Fang Yuan melihat sekelilingnya, menyadari situasinya.

“Eh? Bukankah orang di bawahku ini Feng Jin Huang?”

Sepertinya «Biografi Feng Jin Huang» memberikan waktu yang akurat. Dia selangkah lebih maju, kompetisi ini tidak melarang cacing Immortal Gu, menurut aturan, dia adalah pemilik Tanah Terberkati Immortal Hu!

“Aku berhasil, semua risikoku terbayar lunas. Memangnya kenapa kalau aku gagal menyempurnakan Gu aperture kedua? Sekarang aku punya yang lebih baik, seluruh tanah suci Hu Immortal, dan Gu perjalanan abadi yang sudah diperbaiki! Hahahahaha…” Fang Yuan tertawa terbahak-bahak dalam hati.

“Sayangnya, dia punya sayap mimpi Immortal Gu, aku belum bisa membunuhnya.” Fang Yuan menatap Feng Jin Huang dengan penuh penyesalan, lalu mengangkat kaki kanannya.

Di bawah pengawasan sepuluh Dewa Immortal Gu, kaki kanannya mendarat di wajah Feng Jin Huang, karena perasaan seperti batu giok dapat dirasakan di kakinya.

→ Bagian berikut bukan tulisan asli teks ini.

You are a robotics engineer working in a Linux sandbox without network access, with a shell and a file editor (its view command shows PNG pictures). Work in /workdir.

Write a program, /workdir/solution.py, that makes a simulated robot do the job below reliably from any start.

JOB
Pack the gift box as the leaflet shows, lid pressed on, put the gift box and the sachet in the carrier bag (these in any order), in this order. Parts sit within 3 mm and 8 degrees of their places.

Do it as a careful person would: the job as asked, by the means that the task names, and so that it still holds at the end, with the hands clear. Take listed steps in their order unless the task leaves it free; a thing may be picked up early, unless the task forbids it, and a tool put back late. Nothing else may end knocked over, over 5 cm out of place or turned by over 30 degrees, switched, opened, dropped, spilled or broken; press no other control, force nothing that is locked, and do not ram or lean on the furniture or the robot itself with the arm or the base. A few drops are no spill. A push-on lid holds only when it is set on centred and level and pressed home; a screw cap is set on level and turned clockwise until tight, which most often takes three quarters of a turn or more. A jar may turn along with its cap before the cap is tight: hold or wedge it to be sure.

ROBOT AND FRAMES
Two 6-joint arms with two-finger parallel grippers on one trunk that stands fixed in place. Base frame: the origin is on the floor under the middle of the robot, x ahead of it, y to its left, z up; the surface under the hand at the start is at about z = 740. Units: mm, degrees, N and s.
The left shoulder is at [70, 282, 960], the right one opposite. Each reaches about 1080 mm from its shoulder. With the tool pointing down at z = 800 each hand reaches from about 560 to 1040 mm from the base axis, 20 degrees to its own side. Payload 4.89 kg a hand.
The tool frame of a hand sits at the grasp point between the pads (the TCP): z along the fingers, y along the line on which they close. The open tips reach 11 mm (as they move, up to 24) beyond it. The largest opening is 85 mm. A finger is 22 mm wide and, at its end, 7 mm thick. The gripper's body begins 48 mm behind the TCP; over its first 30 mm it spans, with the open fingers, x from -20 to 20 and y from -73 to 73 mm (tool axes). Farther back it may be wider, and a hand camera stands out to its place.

“Enyahlah.” Fang Yuan mendorong dan menendang Feng Jin Huang yang lemah dan linglung hingga jatuh.

Feng Jin Huang sudah kehabisan tenaga, bagaimana mungkin dia bisa menahan tendangan Fang Yuan, dia langsung turun.

Fang Yuan berbalik, menghadap roh tanah.

“Hu Immortal Kecil, bukankah kau memanggilku tuan?”

“Master… tuan…” Gadis kecil itu menatap Fang Yuan dengan terkejut.

Setelah dia bereaksi, dia menggunakan tangan kecilnya yang lembut untuk menutupi matanya yang besar dan bening.

Kemudian dia menundukkan kepalanya, mukanya merah padam karena malu, sambil menghentakkan kaki, menggeleng-gelengkan kepala, dan berkata dengan lemah lembut: “Master, tidakkah kau malu? Kau sudah begitu tua. Cepat pakai bajumu!”